Çok sevdiğim, son dönemlerde dilime doladığım özlü söz aklıma geldi. İbn-i Sina, “Bilim ve sanat ilgi görmediği ülkeyi terk eder,” demiş. O kadar içi dolu bir söz ki. Kendi kültürümüzün devamı için gerçekten içinde yaşadığımız ülkenin politika anlamında da o kültürü besleyecek güçlü, dirayetli bir yapısı olması lazım. Tabii ki bunda samimi ve güzel gayretler oluyor. Ama yeterli mi? Burada bir düşünmek lazım! Çünkü popüler kültür her zaman için öne geçen bir kültür. Benim son zamanlarda en büyük hayalim, heyecanım eğitim sistemimize temelden Türk müziğinin güzelliklerini katmak yönünde. Sonrasında yama gibi oluyor, adaptasyon zorluğu çekiyoruz. Devletimizin ciddi manada desteğine ihtiyaç duyduğumuz bir projemiz daha var. Kanun, mandal tertibatı sayesinde hem batı müziği hem Türk müziği aralıklarını vermeye yarayan, çok iyi bir referans temel müzik eğitim aracıdır. Bu nedenle miniklerimiz için minik kanun projesi geliştirdim.
DESTEĞE İHTİYACIMIZ VAR
- Geçtiğimiz yıl Cumhurbaşkanlığı Kültür ve Sanat Büyük Ödülleri kapsamında kendi alanınızda ödül aldınız. Ne ifade ediyor bu ödül sizin için?
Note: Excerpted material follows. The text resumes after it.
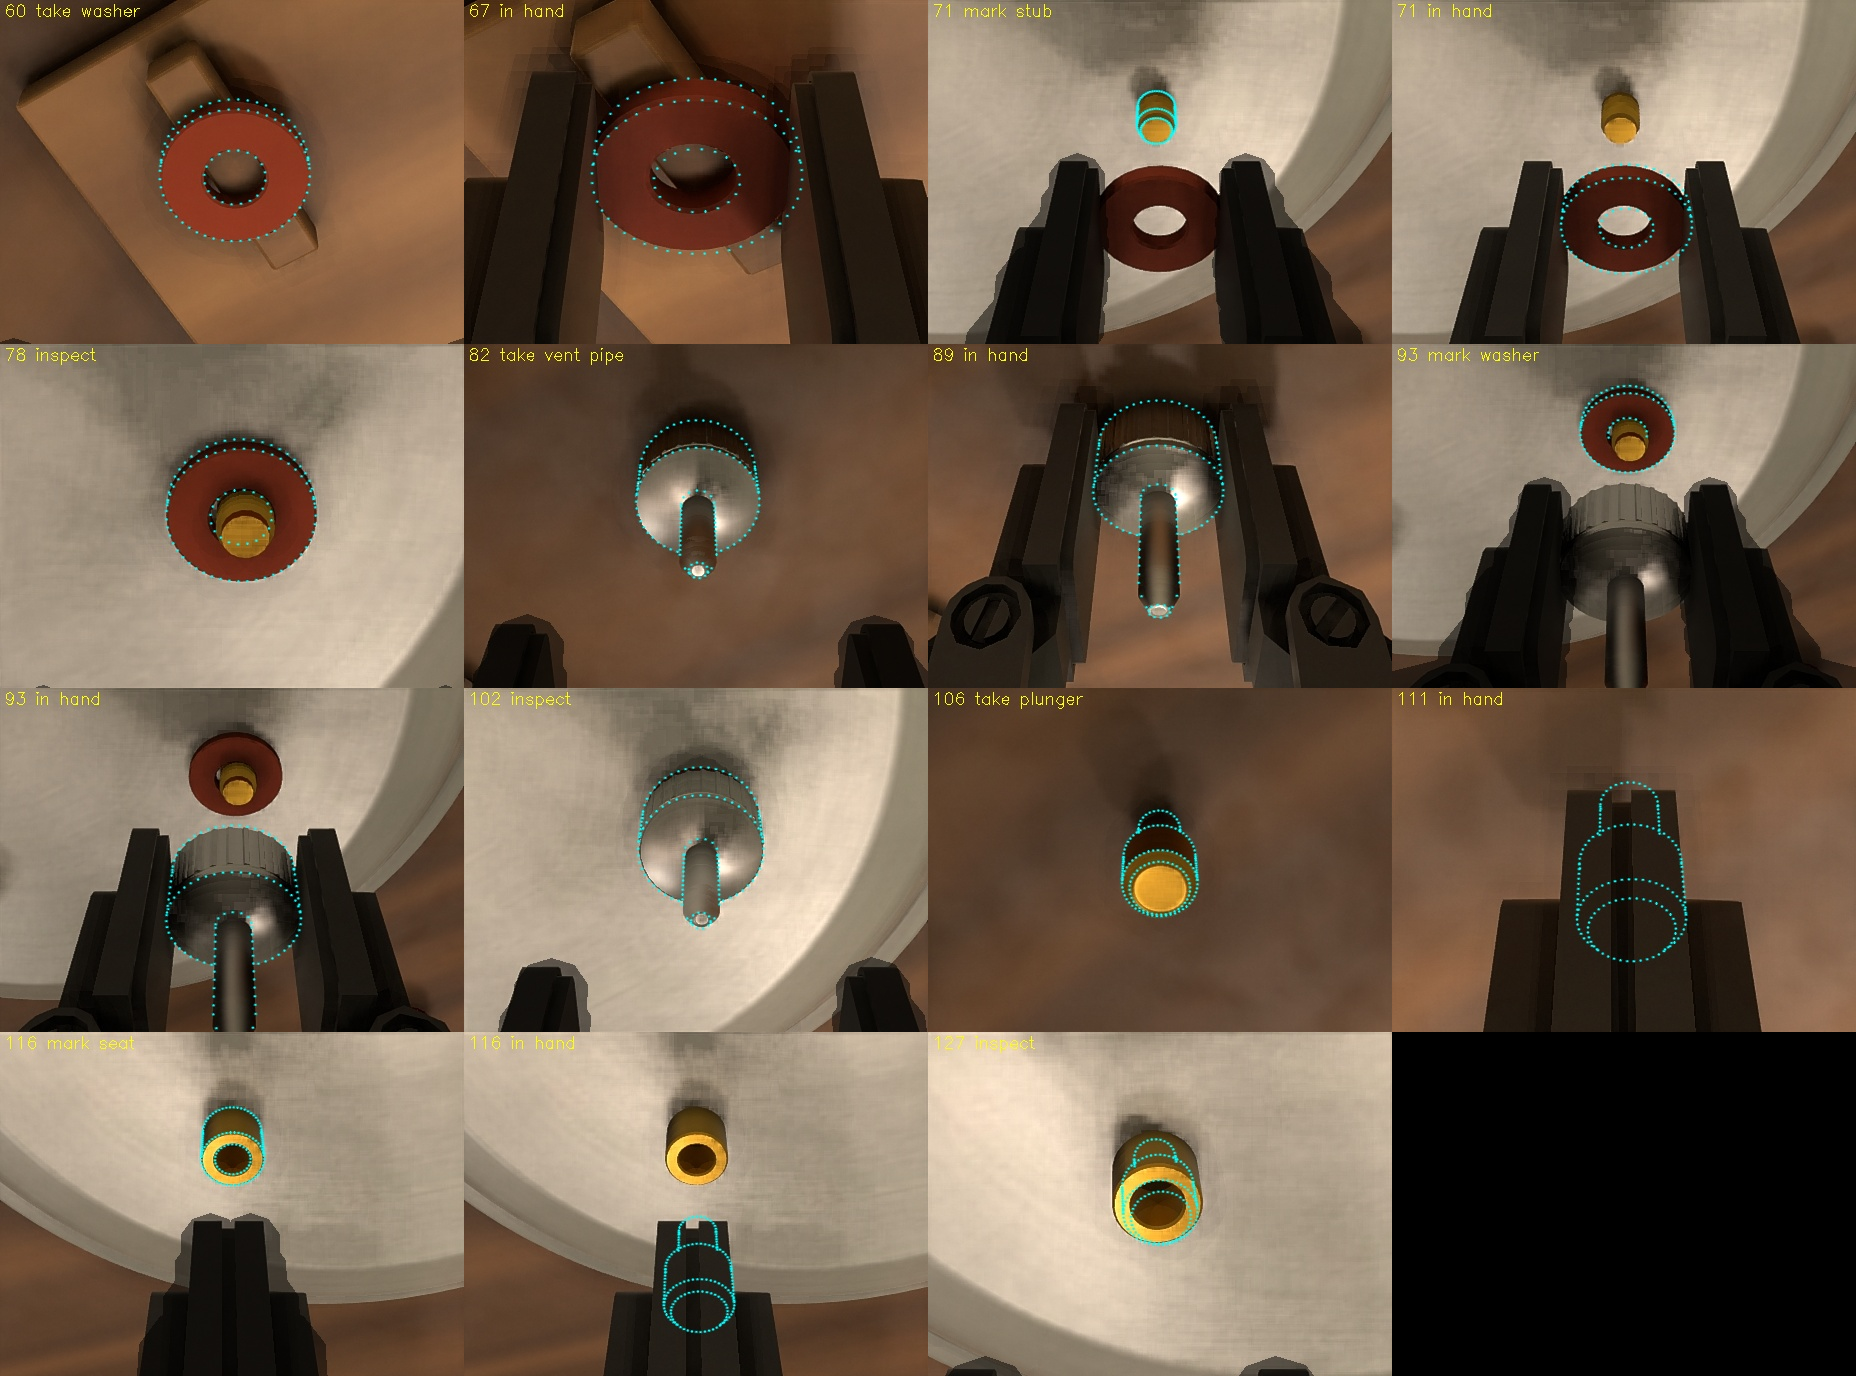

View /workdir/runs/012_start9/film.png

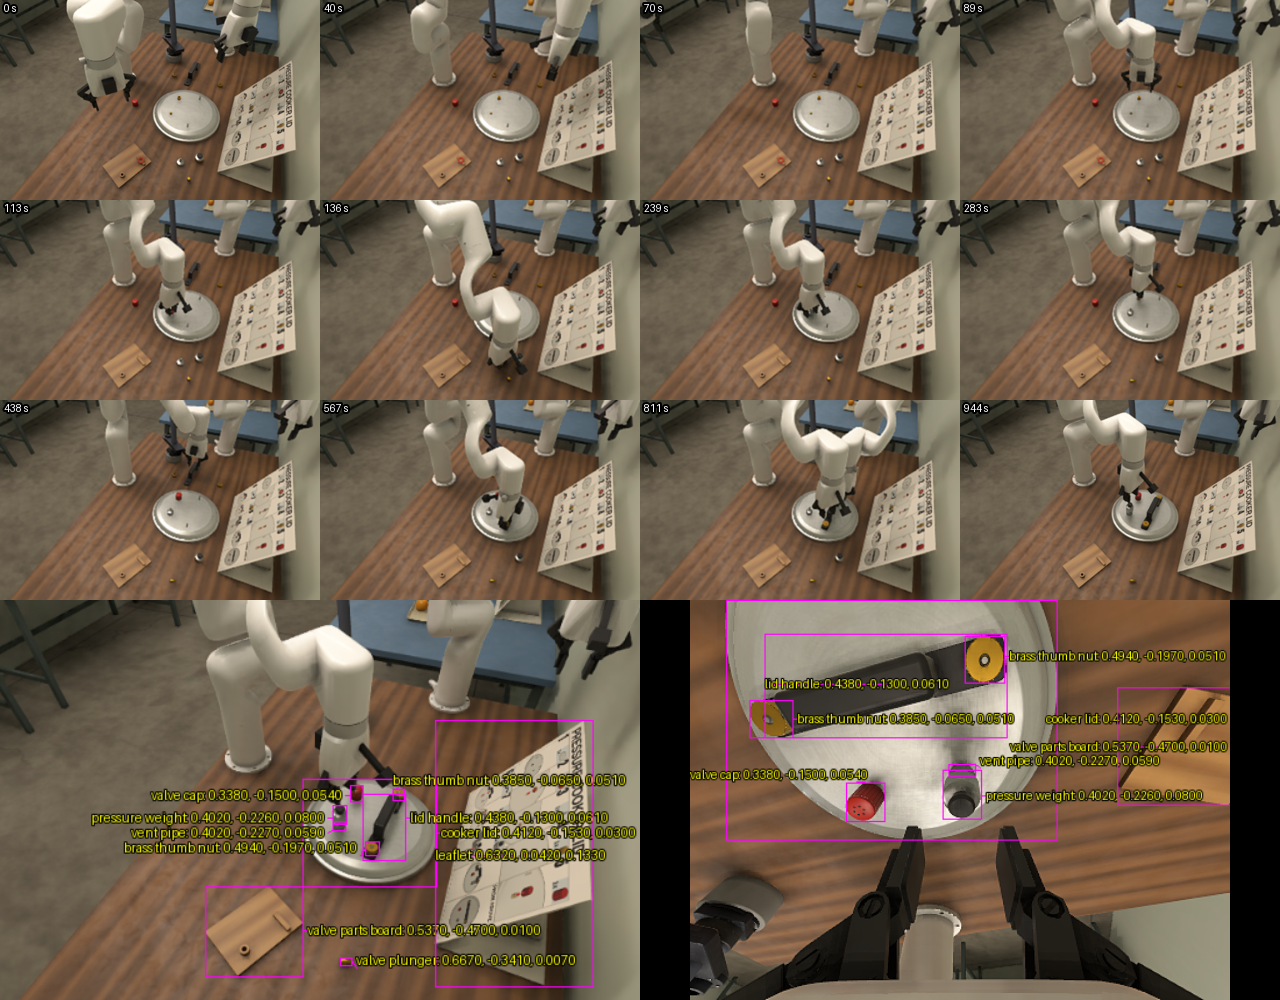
29 Ekim Cumhuriyet Bayramı resepsiyonuna katılmıştım, benim için de sürpriz oldu. Sonrasında düşündüğümde bir ödül beklentisi içinde hiç olmadım ama beni başka anlamda mutlu etti. Ülkemizde saz müziği dediğimiz enstrümantal müzik öksüz kalmış, sözlü müzik hep önde gitmiştir. Saz ekibi refakat eden bir konumda kalmıştır. Oysa enstrümanların her biri bütünlük içerisinde başka şeyler anlatır. Bir enstrüman sanatçısının ödüle layık görülmesi, üst makamlarca görülmesi bu farkındalığın oluşması adına değerli bir şey. Ben bütün sazendeler adına bu ödülü aldım diyorum. Bir sanatkar kolay yetişmiyor. İşte o sanatkarın ihtiyaç duyduğu topluma kazanç sağlayabileceği alanda da devletin destek vermesi gerekiyor. İnşallah bu rüzgar destek olarak da devam eder.
‘HAYALLERİMİ DİRİ TUTTUM’
Bireysel olarak baktığımda ise kendi iç sesimi arındırmaya çalıştığım, üretme safhasındayım. Bu zaman kadar ideallerime, hayallerimi süsleyerek, onu diri tutarak ulaştım. Ama en nihayetinde ulaşamayacağınız şey finans gerektiren güce sahip olamamanızdır diyelim. Öyle gıpta ettiğim bazı sanatkârlar vardır, Kitaro da onlardan biridir. Çünkü bakıyorsunuz albüm çalışmasında öyle büyük destek almış ki. Ben de bir kaydımı ormanda yapmayı hayal edebilirim ama hepsi çok güçlü bir prodüksiyon. O gücü alırsanız, yapacaklarınız çok daha farklı bir hale bürünebilir.